When efforts were made during the Second World War to construct an atomic bomb, it was shrouded in total secrecy. However, today the story is becoming public knowledge through the Manhattan Project. The public can now visit the project through their smartphone device. This app is called the “Los Alamos: Secret City of the Manhattan Project”. It takes users back to New Mexico in the 1940s where the facilities full of scientists were located. This is also where government administrators and the United States military congregated to develop the most devastating weapons the world had ever seen.

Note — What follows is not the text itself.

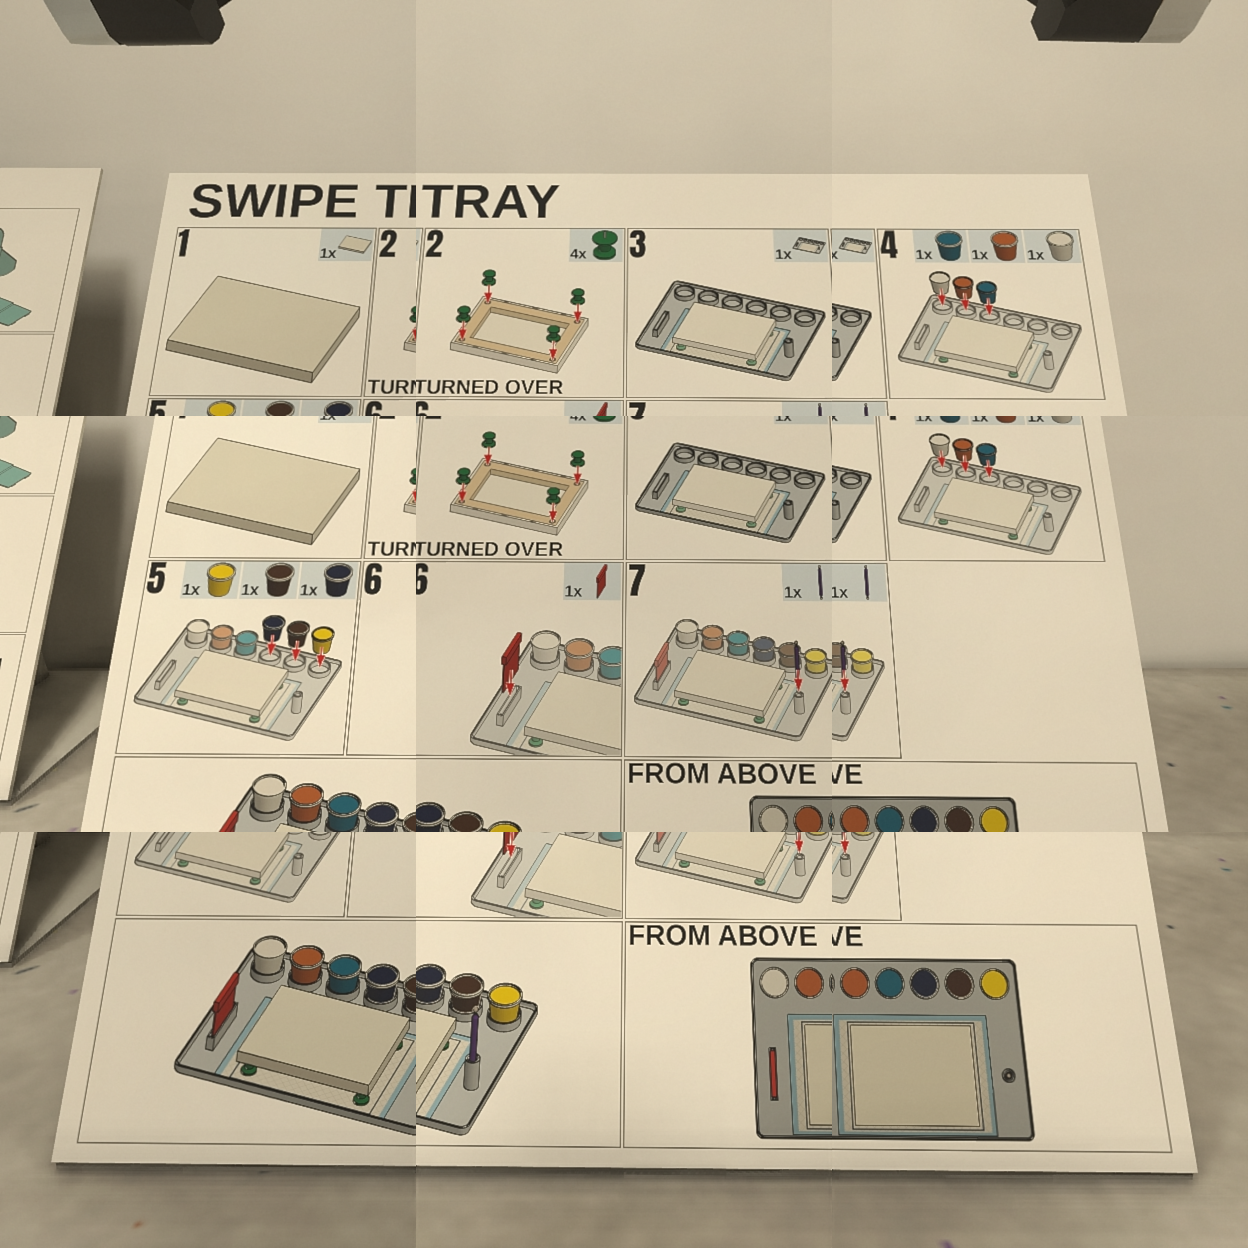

Jennifer Payne, leader of the Resource Management Team at Los Alamos’ Environmental Stewardship Group said, “The new app provides a virtual tour of a Manhattan Project property that no longer exists.” The research that went into the Manhattan Project took place at more than one site, but the work at Los Alamos was primarily responsible for constructing the first atomic bombs. The main ingredients were uranium and plutonium. Research eventually led to the “Trinity device” which was detonated 220 miles south of the Los Alamos facilities, at the Trinity test location and finally the “Little Boy” and “Fat Man” nuclear bombs. Those are the two that were dropped on the Japanese cities of Hiroshima and Nagasaki in 1945 toward the end of World War II.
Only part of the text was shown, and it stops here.